Facing a state budget deficit, declining revenues and the desire to continue spending, Gov. Mead asked, "What constitutes a rainy day?" This thinly veiled call to raid the state's rainy day account to fund his spending priorities was ignored by the legislature. Instead, the legislature began the search for more revenues by developing a task force called Vision 2020. But if the legislature keeps its focus on revenue mining instead of spending withdrawal, it is merely delaying the rainy day fund raid –or worse, it is leaving a legacy of debt and higher taxes to our children and grandchildren.
The 2020 initiative has a rather unpromising beginning. Vision 2020 creates an expenditure and revenue review panel comprised of past governors, the House speaker, the Senate President, past appropriations committee chairmen and the legislature's management council, precisely the people who got us into this spending addiction in the first place. The task force's job is to review state expenditures, revenues, tax exemptions and permanent and non permanent savings.
Although this sounds like a good idea, the focus seems to be on how to reform the tax system to grab more money from the pockets of the people of Wyoming.
The small mention of expenditure in the legislation focuses on: "agencies or programs identified by management council as having the highest rate of growth over the past decade." It seems logical, given that expenditures doubled over the past 10 years, that the focus should be on what has grown the most.

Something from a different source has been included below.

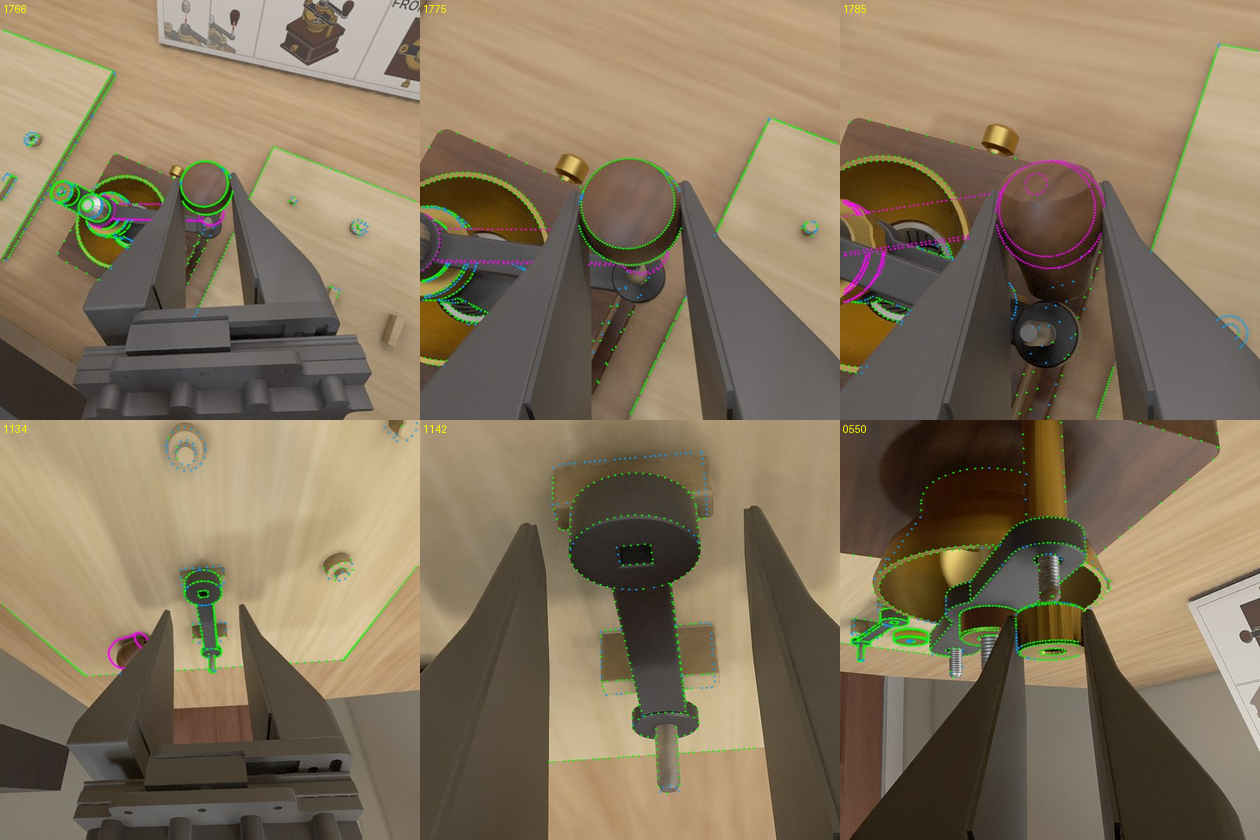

But perhaps the task force should first define the fundamental role of government and then focus cuts, assuming there will be any, in activities beyond that role.
Here's a suggestion.
One spending area ripe for withdrawal is taxpayer funded handouts to private businesses. The underlying notion here is that government can pick winners and losers in the economy better than citizens spending their own money. One way government tries to pick winners is to transfer money into the pockets of its special favorites that it has picked from its own citizens.
Governments in every state use other people's money to bribe businesses to town, and use job creation as the rationale. The latest government favorite, the data center, is a good example. Microsoft, for instance, received $7.25 million in "Managed Data Center Cost Reduction" grants for its initial data center and first expansion to help lower its electricity and broadband costs. This comes, ironically, as the family electricity bills skyrocket. Microsoft also received a $5 million Governor's Data Center Recruitment Fund handout, meaning it got tax dollars to prepare the ground for the facility. Its total state subsidy was $12.75 million. The City of Cheyenne chipped in another $1.5 million to set up a renewable fuels project. For the 27 jobs created in the first two phases of the project, Microsoft received subsidies of more than $14 million, almost $520,000 per job.
And as we see in the case of Microsoft, picking favorites is an expensive and ineffective job-creation tool. That's because handing out tax dollars to businesses is not the role of government. All government can do, and should do, is create an attractive investment climate and a level playing field so businesses can compete for our dollars in a fair environment.
Now, as we teeter on the brink of the fiscal cliff, government has a good excuse to extract itself from bad spending programs like corporate welfare. The time is right because let's face it, the government cannot offload its cost, bloated by 10 years of severance tax windfall revenue, to the general taxpayer of the state — there just aren't enough of us.
As severance tax revenue falls, government must shrink down to a level people are willing to fund. It must not raid the rainy day fund. It must not shift the burden of bad spending policies to the pocketbooks of Wyoming families.